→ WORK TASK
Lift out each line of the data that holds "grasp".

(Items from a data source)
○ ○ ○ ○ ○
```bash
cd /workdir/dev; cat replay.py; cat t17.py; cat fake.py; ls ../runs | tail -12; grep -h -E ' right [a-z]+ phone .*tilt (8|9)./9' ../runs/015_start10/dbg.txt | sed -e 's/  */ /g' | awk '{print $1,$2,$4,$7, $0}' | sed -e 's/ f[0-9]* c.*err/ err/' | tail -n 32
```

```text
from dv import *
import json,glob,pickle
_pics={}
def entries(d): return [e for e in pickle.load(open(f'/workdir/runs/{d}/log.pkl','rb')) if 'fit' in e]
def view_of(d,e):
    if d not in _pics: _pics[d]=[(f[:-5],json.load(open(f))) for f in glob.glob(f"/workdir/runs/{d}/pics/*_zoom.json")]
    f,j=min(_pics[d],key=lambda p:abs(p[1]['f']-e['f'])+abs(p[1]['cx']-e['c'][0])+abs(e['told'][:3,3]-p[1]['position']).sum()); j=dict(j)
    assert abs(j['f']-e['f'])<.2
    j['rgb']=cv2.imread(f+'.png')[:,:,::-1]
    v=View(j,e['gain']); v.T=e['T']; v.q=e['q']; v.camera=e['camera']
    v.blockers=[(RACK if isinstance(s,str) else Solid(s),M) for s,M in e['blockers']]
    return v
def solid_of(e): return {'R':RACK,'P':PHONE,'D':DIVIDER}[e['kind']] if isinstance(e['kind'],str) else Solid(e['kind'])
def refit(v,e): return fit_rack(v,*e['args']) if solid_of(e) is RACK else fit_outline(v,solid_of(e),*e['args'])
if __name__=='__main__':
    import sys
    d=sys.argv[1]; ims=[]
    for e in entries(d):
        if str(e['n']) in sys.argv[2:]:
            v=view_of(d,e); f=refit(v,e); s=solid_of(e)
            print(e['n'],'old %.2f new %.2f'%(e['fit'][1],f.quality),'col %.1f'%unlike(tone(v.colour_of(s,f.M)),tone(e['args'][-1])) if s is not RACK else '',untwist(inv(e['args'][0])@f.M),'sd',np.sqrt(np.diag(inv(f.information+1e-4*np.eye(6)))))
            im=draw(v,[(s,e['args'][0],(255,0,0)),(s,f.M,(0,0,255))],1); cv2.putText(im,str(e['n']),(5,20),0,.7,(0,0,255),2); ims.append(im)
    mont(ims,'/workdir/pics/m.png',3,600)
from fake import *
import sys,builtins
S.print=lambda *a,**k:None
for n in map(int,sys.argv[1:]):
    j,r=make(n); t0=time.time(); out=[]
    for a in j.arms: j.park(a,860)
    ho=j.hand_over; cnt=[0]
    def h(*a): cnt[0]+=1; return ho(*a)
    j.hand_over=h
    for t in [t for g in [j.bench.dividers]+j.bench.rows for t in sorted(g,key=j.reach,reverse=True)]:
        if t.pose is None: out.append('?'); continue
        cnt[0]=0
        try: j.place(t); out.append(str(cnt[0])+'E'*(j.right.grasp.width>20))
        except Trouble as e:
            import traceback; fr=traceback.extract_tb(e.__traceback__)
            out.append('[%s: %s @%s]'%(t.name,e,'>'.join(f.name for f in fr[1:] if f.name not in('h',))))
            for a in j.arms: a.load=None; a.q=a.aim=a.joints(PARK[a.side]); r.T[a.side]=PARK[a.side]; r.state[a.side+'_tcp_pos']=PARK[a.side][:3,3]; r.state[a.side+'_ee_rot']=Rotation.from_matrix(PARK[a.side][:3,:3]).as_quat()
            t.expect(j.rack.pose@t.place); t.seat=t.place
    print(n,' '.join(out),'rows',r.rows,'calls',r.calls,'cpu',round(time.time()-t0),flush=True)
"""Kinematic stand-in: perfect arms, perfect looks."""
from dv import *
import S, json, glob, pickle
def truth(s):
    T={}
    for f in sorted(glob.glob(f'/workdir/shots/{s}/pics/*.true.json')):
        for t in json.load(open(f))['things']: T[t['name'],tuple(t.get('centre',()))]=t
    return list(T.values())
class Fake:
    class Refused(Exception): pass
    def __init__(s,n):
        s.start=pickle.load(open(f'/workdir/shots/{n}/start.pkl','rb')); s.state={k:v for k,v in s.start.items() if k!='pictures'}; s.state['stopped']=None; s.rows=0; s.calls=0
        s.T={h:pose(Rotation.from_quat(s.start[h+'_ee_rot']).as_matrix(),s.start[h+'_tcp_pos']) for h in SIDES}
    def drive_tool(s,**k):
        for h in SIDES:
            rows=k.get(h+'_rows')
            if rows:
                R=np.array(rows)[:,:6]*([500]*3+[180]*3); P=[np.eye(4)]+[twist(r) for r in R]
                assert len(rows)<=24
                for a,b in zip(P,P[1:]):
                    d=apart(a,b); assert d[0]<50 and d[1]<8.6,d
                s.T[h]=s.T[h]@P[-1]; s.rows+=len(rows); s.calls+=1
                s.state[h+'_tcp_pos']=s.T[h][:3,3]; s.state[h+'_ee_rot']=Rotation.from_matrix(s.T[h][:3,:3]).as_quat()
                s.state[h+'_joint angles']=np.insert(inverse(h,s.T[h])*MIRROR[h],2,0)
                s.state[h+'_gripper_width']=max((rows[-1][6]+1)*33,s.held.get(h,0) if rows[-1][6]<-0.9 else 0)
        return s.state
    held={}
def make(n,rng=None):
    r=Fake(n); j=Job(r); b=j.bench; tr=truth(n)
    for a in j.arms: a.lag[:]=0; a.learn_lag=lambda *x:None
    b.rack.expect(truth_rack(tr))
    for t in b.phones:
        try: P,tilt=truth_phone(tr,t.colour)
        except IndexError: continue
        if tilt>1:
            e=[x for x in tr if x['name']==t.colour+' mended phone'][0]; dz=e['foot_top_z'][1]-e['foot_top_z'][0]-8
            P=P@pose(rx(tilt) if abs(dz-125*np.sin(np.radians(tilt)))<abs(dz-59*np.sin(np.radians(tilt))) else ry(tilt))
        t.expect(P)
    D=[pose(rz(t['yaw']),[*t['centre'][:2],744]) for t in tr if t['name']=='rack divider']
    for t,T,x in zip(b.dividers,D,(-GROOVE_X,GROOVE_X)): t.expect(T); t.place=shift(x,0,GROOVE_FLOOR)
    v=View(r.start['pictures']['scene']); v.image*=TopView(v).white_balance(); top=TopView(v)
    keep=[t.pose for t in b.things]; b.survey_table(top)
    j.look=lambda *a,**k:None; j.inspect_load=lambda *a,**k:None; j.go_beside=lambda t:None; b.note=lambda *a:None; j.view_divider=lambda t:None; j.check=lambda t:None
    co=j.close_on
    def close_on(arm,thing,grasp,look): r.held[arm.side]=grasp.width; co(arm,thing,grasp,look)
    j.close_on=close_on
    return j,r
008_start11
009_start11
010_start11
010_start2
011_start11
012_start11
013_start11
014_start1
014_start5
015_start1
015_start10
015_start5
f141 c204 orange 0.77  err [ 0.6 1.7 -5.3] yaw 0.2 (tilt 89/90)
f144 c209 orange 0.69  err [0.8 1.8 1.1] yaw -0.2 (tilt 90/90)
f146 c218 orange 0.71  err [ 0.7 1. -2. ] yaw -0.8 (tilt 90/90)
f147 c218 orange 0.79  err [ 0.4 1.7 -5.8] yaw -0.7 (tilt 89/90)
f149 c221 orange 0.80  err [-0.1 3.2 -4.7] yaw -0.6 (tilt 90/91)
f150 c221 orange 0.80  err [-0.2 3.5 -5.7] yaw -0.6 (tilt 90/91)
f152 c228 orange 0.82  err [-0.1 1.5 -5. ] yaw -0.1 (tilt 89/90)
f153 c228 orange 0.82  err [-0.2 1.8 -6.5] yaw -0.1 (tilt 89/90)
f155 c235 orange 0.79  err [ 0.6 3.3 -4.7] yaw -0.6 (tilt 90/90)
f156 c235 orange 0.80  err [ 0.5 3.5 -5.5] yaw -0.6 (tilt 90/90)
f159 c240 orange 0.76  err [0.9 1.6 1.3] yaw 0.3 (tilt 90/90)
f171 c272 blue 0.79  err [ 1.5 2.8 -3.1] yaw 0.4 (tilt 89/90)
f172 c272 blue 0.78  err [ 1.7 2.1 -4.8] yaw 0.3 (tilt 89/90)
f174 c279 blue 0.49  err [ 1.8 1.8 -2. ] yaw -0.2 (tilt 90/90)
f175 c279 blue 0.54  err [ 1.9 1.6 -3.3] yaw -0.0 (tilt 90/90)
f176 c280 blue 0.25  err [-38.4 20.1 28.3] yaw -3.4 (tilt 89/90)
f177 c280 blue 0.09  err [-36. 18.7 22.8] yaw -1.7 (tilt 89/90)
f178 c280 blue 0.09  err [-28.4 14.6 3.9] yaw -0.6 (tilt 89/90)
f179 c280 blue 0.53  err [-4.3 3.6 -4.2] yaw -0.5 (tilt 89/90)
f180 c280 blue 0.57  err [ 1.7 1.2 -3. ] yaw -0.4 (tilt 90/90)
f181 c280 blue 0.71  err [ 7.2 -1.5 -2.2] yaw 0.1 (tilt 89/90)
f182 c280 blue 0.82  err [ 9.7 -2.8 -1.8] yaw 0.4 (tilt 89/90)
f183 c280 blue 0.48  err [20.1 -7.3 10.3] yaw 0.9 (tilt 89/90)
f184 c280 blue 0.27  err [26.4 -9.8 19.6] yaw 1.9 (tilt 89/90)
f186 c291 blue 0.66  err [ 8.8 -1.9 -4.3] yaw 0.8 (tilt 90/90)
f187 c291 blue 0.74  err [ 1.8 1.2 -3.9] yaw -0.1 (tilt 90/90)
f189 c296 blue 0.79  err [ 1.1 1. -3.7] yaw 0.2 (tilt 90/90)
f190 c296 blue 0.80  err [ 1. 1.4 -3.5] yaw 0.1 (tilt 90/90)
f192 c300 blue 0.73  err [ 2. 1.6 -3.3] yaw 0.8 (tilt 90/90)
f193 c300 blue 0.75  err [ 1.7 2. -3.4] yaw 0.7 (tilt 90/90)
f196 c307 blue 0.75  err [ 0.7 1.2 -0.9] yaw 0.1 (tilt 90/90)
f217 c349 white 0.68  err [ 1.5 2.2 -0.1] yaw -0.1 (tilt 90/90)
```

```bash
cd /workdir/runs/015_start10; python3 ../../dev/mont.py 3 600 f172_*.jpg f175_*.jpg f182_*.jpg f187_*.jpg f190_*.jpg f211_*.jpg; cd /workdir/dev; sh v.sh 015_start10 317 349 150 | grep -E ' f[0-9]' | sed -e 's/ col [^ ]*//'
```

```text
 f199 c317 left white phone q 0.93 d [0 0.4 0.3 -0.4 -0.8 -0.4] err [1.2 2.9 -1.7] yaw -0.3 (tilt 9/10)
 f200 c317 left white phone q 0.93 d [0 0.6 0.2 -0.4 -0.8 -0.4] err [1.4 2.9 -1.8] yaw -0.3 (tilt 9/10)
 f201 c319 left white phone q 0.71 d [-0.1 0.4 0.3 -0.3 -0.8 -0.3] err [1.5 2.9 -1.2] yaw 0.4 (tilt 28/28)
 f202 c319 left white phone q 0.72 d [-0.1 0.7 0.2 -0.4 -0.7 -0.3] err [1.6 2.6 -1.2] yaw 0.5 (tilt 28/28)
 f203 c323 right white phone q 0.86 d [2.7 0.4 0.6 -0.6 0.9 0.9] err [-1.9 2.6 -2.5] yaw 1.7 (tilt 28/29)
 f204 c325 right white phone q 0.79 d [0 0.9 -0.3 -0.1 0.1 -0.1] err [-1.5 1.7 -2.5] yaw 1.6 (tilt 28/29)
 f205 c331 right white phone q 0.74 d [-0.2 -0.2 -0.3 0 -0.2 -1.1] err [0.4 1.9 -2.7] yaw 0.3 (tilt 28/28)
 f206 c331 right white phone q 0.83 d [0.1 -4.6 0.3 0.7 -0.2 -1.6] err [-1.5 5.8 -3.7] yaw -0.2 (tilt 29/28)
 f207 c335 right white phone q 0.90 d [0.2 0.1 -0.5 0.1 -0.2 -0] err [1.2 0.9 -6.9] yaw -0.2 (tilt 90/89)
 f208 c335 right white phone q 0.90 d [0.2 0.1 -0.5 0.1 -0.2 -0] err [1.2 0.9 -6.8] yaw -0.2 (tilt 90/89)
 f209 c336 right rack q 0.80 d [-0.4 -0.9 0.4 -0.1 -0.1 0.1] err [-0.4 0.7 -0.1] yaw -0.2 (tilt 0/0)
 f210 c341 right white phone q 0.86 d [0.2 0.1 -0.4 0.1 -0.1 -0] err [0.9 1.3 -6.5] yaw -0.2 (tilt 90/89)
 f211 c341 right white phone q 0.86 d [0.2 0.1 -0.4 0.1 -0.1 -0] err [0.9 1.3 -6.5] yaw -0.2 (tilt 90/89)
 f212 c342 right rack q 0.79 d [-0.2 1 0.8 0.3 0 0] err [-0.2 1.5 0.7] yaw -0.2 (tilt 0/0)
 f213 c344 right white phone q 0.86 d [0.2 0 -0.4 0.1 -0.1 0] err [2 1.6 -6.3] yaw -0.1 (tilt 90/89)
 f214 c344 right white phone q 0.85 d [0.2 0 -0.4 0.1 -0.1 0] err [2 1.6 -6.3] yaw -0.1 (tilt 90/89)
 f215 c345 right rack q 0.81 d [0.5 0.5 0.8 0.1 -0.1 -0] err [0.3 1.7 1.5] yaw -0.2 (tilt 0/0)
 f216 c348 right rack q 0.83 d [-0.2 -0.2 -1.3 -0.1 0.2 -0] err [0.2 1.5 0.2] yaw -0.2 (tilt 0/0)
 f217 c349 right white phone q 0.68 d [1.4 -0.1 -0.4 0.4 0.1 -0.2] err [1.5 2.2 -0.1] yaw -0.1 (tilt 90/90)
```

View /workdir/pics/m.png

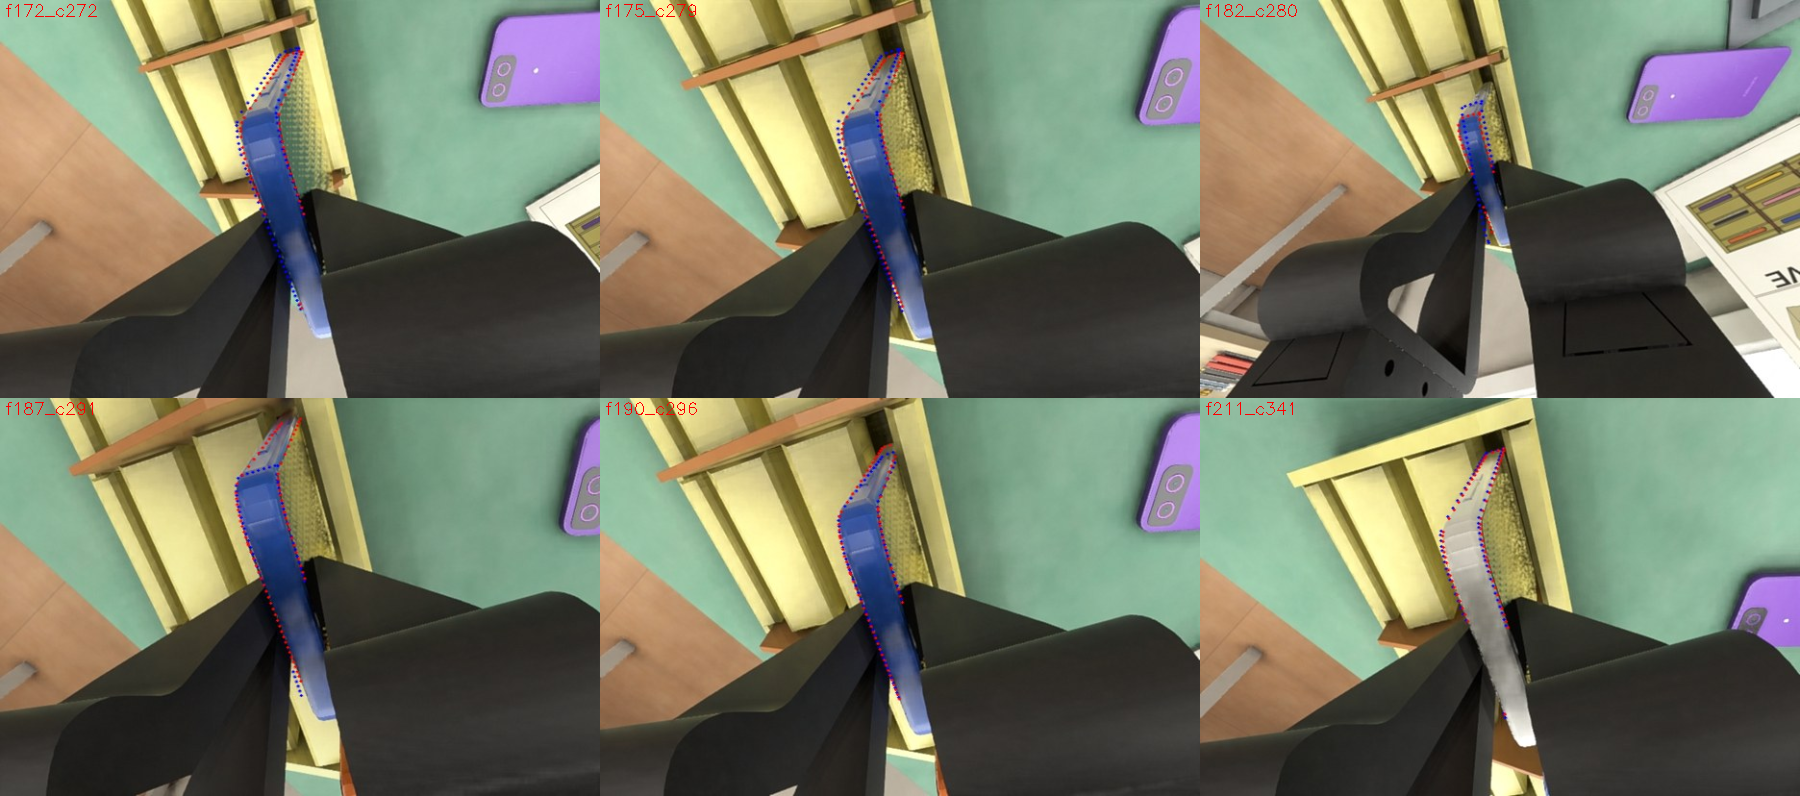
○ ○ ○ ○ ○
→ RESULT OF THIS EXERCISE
        try: j.place(t); out.append(str(cnt[0])+'E'*(j.right.grasp.width>20))
    def close_on(arm,thing,grasp,look): r.held[arm.side]=grasp.width; co(arm,thing,grasp,look)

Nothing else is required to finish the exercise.